Do you build suspense by giving them something to look forward to?

Do your lessons take into account the varied learning styles of students?

Can all students succeed in your classroom?

Is the material relevant to your students' lives?

Do your lessons maintain momentum?

Do you clearly communicate instructions and expectations?

Do your students know why they are learning certain concepts and skills?

Are the assessments authentic? Do students know how they are going to be tested? Do they get regular feedback from you?

Do the students play a role in the teaching and learning? Do they occasionally have choices?

Do your students have proof in your belief in their ability to learn?
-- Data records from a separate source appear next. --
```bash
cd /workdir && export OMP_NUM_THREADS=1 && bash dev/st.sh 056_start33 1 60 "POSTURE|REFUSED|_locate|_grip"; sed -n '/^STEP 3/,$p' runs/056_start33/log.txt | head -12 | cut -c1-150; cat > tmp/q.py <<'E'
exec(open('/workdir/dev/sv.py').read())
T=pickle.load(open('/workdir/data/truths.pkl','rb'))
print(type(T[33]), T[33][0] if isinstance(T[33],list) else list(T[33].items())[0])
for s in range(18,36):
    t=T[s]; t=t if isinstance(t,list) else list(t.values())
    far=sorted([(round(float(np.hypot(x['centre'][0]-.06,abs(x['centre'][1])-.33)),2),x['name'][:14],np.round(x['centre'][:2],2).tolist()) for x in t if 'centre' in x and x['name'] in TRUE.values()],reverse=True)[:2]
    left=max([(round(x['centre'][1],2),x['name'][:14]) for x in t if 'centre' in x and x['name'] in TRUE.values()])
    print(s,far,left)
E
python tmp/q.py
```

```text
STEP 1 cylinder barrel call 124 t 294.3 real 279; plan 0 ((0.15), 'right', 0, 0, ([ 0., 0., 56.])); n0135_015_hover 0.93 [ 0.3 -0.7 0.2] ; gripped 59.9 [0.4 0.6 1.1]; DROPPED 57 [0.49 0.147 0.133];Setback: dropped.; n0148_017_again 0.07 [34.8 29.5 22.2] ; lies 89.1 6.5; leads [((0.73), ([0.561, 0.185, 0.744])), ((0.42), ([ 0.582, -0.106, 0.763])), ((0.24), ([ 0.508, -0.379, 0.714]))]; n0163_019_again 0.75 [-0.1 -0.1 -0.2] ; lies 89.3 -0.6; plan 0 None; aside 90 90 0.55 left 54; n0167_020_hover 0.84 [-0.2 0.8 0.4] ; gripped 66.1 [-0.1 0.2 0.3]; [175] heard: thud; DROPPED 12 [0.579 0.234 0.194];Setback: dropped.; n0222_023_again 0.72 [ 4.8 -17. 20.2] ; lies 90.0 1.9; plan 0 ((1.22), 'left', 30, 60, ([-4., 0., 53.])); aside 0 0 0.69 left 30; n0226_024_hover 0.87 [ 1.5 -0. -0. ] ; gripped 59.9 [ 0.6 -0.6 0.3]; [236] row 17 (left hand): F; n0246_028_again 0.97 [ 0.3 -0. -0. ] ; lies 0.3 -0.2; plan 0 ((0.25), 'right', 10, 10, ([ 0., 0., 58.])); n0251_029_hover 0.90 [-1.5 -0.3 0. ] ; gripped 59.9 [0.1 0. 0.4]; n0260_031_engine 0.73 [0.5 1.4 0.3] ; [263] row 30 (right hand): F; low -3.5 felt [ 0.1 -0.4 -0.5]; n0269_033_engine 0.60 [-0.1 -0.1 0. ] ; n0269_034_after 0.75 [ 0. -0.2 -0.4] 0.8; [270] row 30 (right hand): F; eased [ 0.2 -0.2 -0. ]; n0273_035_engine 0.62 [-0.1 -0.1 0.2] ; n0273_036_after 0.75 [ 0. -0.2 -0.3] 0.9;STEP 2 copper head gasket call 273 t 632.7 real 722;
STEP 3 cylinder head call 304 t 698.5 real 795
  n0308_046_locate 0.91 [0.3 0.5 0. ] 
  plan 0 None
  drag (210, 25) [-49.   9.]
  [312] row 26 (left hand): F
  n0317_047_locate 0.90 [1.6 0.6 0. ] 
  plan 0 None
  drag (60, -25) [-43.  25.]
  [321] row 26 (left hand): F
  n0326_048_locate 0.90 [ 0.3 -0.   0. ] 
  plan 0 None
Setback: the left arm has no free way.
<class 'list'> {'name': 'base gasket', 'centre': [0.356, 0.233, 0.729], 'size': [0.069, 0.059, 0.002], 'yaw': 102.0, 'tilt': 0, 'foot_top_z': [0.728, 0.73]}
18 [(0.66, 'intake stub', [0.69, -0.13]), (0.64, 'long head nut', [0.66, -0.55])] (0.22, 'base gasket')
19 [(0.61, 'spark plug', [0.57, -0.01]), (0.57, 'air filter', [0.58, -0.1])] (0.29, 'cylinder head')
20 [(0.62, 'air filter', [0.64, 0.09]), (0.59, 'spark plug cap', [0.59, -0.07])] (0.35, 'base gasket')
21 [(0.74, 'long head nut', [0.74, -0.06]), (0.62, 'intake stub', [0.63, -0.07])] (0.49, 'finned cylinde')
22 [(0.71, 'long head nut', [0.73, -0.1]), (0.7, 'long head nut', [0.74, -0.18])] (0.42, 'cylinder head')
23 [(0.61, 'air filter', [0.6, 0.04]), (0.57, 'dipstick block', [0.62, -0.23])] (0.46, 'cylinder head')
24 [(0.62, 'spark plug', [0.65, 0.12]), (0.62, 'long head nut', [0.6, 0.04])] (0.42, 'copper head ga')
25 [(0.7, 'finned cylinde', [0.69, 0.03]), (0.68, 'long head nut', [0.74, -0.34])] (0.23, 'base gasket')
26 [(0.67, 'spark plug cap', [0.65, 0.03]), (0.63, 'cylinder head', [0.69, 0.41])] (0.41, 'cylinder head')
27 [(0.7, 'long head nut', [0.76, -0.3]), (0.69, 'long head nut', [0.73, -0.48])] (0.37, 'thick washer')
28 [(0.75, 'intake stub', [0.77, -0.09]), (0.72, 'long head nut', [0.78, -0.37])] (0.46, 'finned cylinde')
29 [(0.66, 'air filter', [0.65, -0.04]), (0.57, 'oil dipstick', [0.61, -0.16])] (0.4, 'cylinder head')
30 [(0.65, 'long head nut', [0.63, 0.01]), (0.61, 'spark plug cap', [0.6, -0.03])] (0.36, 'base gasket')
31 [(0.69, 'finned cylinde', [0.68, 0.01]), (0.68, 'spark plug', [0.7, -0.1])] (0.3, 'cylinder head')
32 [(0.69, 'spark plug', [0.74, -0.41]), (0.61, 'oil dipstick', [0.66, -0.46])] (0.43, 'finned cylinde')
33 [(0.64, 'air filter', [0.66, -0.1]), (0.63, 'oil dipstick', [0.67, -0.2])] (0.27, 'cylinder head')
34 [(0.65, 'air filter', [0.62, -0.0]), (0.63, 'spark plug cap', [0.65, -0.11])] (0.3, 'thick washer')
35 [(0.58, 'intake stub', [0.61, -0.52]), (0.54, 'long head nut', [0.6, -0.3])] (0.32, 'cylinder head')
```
Source: Wormelli, R. (2001). Meet me in the middle: Becoming an accomplished middle-level teacher. Portland, ME: Stenhouse.


more food for thought...

Safety has always been a priority in public schools. However it is only recently that we have gone beyond physical safety to recognize the critical need for emotional safety in our schools. In schools that heal, all staff members take responsibility for children’s emotional well-being. Each professional in the school building has an important role to play in maintaining the emotional safety of the whole school environment…No in-school mental health component can compensate for the negative effects of an unwelcoming, controlling or demeaning school environment…[C]hildren depend on an emotionally safe environment to become attentive, productive learners. Therefore, the children’s potential to be successful rests in part on the school’s ability to organize around supporting the emotional health of children throughout the school day.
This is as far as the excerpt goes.